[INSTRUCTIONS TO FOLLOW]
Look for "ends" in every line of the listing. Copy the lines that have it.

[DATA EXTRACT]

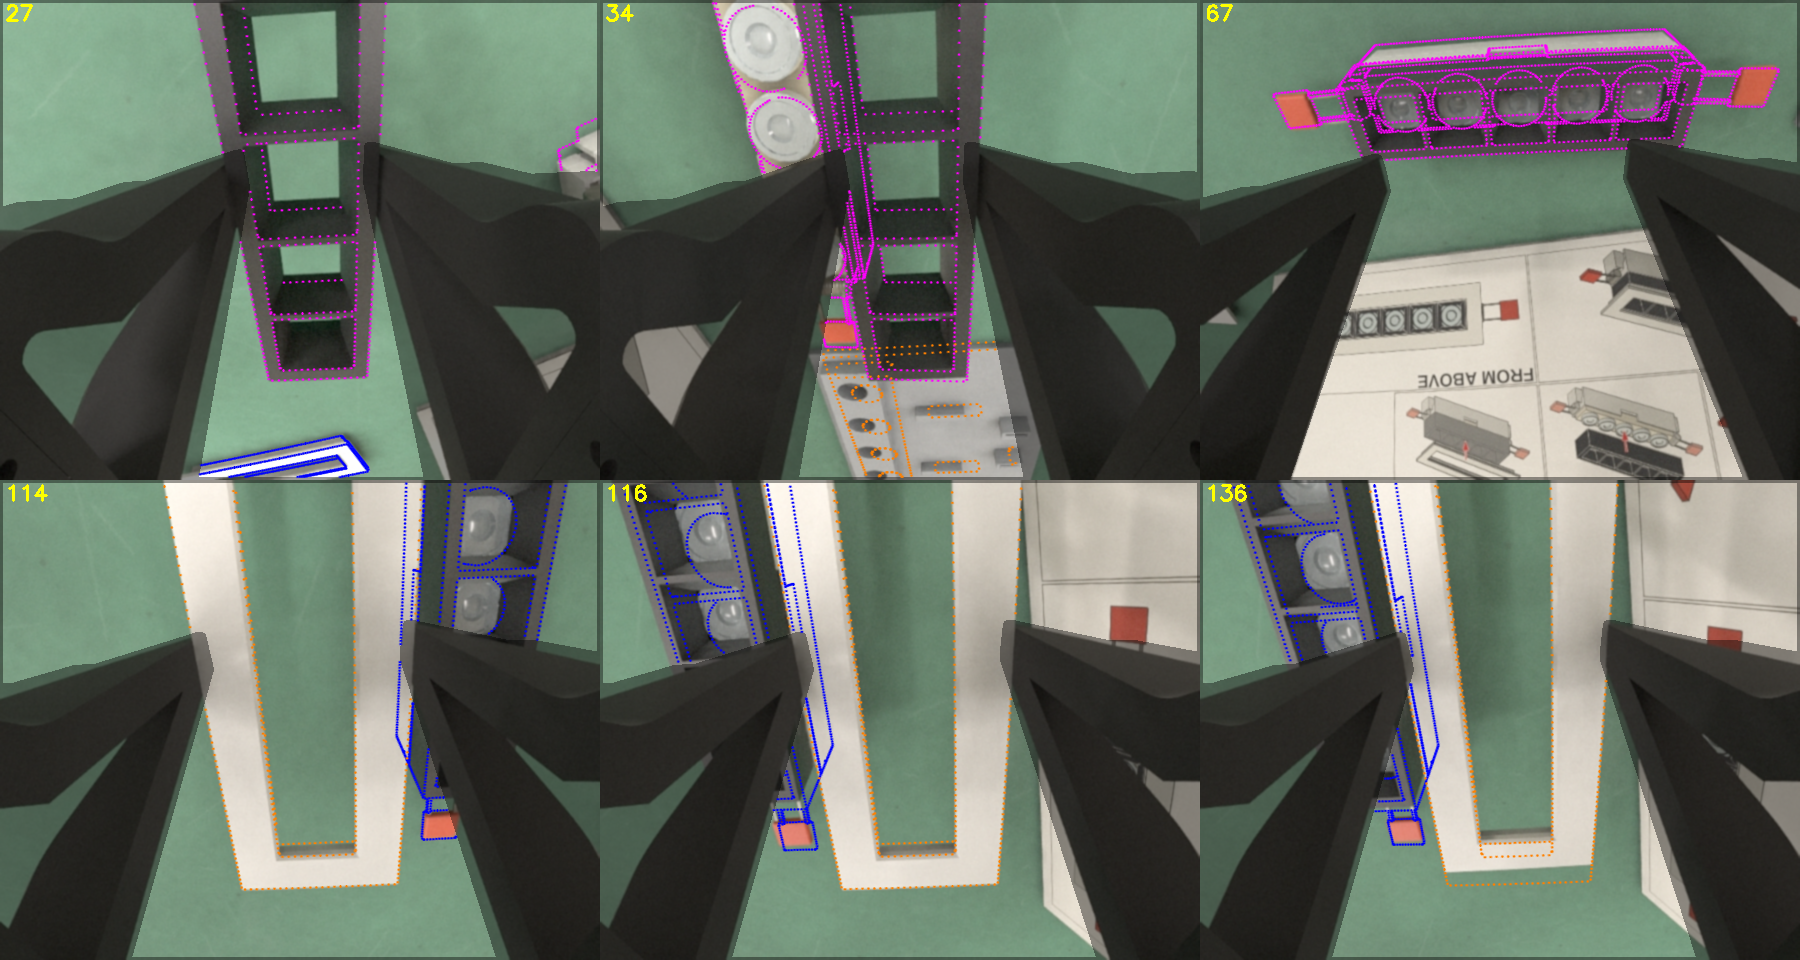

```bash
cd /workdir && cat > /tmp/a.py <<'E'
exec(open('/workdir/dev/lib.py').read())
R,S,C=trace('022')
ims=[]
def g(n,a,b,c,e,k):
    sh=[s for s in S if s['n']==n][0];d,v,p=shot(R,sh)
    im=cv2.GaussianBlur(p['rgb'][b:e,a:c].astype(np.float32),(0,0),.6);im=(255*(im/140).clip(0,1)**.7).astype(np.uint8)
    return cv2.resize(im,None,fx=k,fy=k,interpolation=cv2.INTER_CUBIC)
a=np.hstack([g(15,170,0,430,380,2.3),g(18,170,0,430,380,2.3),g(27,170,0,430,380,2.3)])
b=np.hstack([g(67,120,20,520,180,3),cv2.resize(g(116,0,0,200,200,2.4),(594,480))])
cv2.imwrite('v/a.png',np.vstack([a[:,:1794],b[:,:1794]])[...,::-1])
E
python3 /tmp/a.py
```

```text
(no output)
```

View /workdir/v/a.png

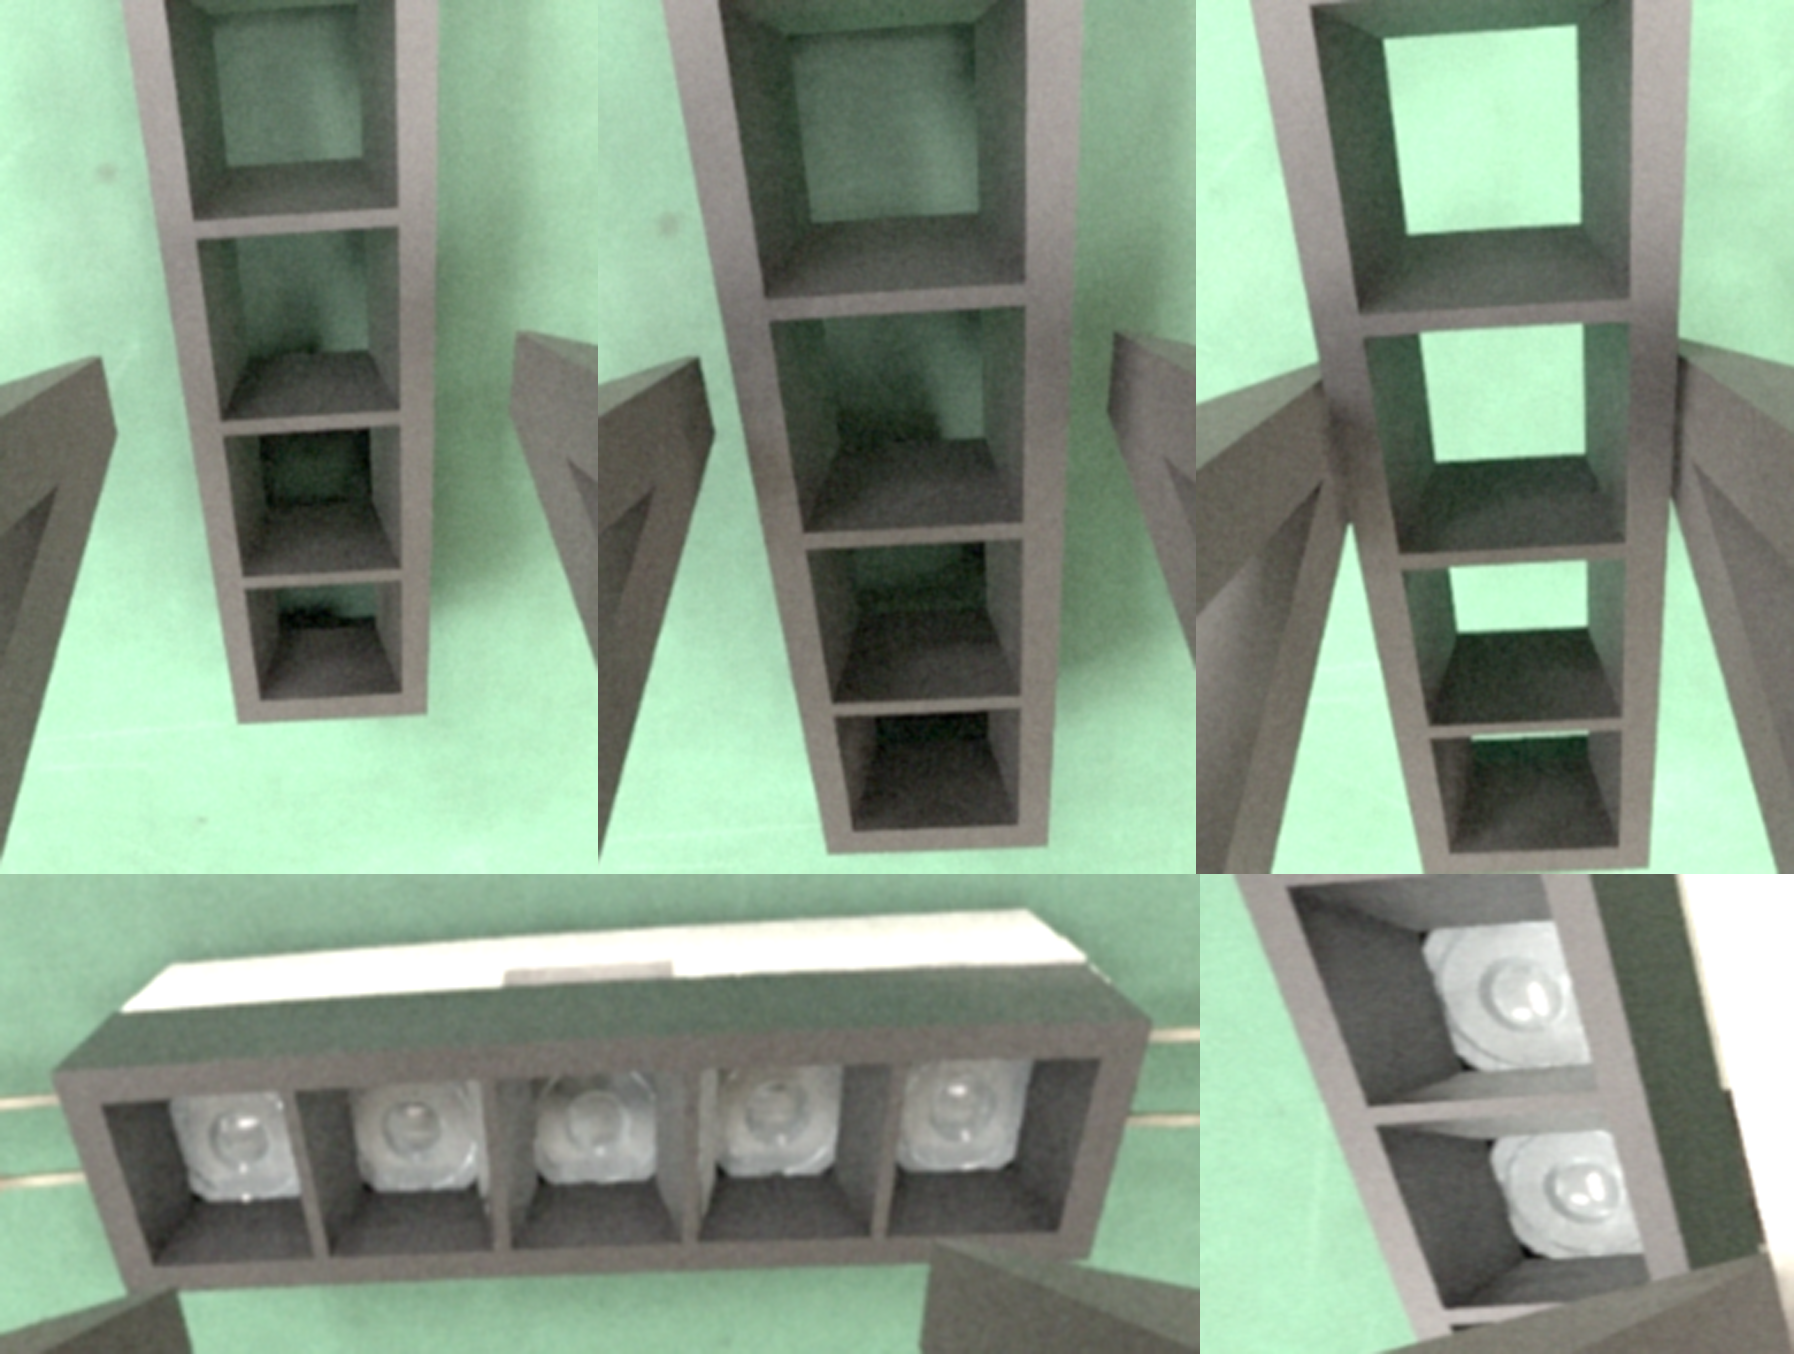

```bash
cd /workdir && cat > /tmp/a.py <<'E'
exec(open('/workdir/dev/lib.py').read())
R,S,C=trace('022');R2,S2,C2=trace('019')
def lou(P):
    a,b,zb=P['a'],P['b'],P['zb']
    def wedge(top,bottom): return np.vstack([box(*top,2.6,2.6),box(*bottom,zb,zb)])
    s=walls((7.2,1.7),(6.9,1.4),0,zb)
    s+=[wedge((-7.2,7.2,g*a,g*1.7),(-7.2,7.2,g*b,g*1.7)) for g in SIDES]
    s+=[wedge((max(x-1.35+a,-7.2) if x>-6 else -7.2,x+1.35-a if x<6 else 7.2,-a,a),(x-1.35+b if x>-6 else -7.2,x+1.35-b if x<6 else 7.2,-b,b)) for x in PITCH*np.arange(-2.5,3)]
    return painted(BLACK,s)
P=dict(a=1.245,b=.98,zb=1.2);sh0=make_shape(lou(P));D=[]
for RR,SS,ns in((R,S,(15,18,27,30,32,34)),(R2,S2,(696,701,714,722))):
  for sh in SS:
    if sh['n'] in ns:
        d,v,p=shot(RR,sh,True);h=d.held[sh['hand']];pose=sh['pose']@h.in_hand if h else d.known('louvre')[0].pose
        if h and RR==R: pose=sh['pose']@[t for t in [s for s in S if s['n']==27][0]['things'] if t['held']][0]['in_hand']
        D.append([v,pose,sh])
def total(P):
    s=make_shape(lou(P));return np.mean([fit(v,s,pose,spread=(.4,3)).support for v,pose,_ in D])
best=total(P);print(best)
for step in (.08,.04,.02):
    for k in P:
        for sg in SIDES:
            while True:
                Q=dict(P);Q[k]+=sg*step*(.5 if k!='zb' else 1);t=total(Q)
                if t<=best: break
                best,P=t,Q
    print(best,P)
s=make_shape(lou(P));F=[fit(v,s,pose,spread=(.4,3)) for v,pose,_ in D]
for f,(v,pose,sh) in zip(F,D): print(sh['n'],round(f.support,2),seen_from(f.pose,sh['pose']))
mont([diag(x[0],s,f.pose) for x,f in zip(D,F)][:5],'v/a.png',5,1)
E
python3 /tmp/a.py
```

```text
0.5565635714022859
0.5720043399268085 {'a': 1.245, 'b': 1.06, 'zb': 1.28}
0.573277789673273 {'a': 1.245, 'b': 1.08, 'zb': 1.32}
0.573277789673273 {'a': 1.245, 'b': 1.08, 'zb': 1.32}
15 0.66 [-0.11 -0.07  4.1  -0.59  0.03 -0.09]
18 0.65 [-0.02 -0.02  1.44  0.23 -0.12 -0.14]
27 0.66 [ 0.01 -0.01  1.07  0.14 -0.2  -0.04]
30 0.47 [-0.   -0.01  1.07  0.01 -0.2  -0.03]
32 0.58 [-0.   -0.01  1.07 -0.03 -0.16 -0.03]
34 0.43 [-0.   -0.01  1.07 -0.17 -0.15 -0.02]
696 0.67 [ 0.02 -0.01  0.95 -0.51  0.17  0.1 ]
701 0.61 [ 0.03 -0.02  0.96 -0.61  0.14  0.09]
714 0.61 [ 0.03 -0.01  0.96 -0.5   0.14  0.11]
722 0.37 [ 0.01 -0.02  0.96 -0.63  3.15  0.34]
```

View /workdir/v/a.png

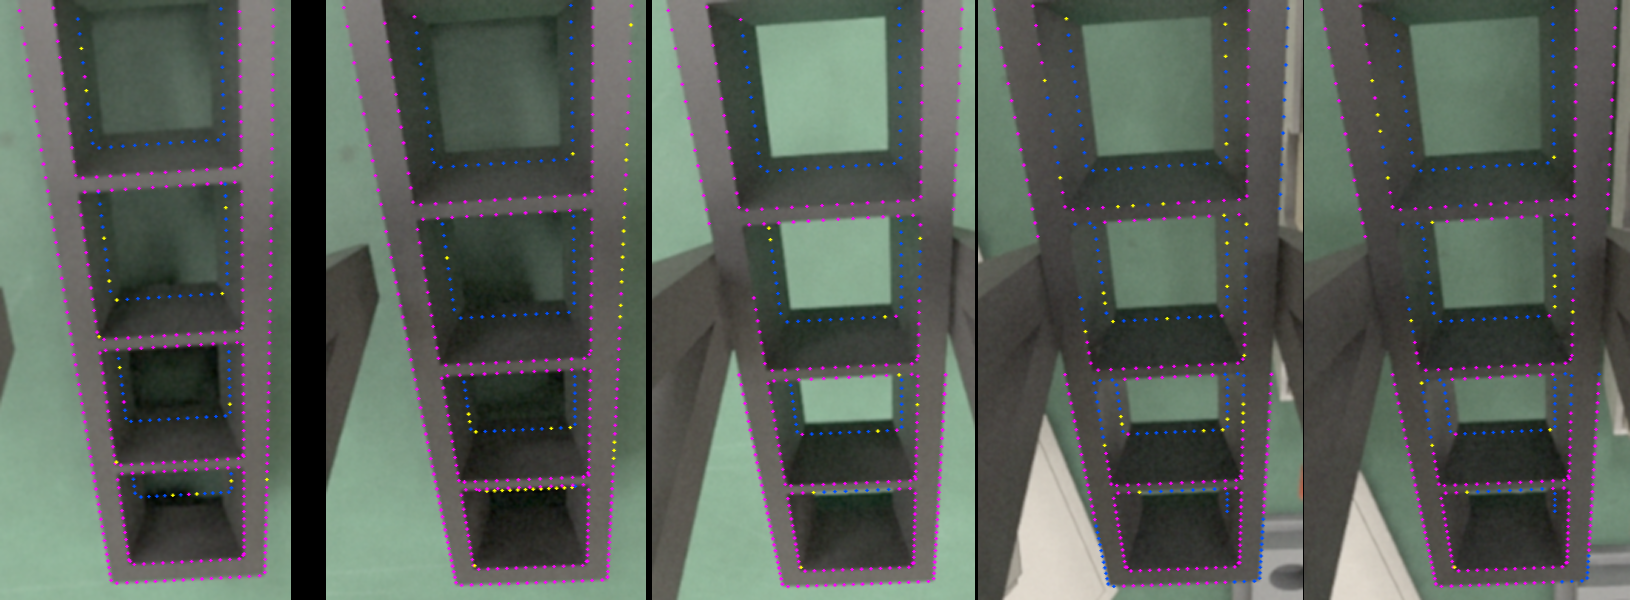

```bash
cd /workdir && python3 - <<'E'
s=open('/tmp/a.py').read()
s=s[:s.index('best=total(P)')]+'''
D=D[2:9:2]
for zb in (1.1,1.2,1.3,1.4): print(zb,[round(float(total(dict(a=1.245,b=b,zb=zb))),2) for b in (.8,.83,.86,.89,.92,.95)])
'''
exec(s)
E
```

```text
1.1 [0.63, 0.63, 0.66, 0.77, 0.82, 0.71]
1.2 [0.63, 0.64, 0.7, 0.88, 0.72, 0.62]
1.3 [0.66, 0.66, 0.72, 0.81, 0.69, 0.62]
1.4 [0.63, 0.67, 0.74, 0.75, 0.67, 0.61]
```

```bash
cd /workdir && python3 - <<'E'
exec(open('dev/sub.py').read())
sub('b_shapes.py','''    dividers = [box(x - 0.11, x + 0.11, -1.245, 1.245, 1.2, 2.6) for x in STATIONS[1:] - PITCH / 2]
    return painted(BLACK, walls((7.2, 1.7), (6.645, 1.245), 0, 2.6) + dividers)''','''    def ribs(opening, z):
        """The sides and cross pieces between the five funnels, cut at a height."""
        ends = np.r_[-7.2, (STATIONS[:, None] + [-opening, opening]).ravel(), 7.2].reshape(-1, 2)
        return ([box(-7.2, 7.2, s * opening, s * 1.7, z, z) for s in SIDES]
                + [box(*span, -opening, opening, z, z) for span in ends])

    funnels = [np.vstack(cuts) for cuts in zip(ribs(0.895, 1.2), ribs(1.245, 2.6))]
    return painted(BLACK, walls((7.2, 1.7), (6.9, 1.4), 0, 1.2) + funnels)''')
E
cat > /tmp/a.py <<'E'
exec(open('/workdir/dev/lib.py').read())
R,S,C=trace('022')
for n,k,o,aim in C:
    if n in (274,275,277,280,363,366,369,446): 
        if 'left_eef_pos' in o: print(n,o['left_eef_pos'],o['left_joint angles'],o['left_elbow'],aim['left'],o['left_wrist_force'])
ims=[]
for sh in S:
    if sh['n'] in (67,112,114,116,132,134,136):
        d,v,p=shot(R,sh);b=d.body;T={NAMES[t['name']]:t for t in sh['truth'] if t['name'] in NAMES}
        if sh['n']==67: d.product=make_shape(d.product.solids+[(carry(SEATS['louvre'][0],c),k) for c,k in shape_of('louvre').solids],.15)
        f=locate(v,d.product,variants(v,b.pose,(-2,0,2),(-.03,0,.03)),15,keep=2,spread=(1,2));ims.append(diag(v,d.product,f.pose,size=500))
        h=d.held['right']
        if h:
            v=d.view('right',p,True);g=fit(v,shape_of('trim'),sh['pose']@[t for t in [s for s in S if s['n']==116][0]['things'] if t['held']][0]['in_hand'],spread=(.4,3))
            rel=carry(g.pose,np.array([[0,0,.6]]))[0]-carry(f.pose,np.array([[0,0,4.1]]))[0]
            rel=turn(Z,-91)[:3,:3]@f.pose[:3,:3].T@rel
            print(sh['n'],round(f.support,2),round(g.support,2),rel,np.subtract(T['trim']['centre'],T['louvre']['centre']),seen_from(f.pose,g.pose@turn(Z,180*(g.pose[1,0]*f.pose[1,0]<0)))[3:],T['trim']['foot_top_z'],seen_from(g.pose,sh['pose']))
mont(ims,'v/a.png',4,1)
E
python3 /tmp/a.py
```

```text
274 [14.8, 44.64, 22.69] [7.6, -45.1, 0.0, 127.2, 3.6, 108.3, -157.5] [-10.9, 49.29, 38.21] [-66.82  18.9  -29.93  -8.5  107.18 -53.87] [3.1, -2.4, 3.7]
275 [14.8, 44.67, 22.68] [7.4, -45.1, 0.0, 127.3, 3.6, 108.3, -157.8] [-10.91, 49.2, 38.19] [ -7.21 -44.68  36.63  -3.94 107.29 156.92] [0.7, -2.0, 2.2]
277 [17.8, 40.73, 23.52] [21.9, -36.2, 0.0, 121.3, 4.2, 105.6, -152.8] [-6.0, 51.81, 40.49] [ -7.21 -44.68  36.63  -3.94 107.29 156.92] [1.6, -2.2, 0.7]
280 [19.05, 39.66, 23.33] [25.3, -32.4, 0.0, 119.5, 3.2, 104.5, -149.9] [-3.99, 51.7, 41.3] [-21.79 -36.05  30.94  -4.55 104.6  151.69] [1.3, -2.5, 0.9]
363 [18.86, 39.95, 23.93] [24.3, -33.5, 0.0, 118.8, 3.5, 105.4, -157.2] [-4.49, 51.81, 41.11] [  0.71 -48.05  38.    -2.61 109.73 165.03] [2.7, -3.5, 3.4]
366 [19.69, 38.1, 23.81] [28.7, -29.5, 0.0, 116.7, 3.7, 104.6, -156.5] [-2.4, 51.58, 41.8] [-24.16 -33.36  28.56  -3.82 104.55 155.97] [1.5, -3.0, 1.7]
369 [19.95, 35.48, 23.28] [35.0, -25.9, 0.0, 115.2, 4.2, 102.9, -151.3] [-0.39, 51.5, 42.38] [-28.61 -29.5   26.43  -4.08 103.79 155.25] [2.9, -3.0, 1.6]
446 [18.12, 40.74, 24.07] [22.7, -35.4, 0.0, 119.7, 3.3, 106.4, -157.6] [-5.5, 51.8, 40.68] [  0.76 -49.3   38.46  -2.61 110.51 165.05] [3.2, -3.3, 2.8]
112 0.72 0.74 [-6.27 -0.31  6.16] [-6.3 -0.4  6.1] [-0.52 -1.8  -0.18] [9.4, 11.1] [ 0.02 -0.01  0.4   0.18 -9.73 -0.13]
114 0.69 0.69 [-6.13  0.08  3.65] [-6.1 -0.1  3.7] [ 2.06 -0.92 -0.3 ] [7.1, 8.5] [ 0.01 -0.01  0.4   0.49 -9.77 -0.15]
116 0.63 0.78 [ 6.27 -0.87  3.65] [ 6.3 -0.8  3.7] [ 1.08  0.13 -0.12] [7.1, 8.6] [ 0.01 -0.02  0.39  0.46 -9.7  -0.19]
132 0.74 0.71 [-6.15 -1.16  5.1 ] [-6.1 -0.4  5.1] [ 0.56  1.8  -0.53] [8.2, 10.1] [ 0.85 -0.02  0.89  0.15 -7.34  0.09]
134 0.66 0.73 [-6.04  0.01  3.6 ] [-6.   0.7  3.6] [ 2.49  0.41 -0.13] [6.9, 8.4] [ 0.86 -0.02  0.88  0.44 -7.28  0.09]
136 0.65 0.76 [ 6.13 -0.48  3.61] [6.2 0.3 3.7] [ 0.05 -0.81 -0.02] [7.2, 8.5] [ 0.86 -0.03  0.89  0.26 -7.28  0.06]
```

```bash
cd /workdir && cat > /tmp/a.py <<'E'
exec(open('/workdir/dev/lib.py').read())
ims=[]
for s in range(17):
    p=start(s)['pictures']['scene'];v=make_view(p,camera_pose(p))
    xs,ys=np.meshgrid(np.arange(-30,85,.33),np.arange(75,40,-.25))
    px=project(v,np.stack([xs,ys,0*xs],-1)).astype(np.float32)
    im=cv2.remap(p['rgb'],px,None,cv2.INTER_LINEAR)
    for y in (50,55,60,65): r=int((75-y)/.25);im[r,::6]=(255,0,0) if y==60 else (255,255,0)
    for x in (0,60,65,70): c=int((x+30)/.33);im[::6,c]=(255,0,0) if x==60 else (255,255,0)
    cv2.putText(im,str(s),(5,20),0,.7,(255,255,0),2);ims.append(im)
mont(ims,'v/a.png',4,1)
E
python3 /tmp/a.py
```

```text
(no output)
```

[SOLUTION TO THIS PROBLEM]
        ends = np.r_[-7.2, (STATIONS[:, None] + [-opening, opening]).ravel(), 7.2].reshape(-1, 2)
                + [box(*span, -opening, opening, z, z) for span in ends])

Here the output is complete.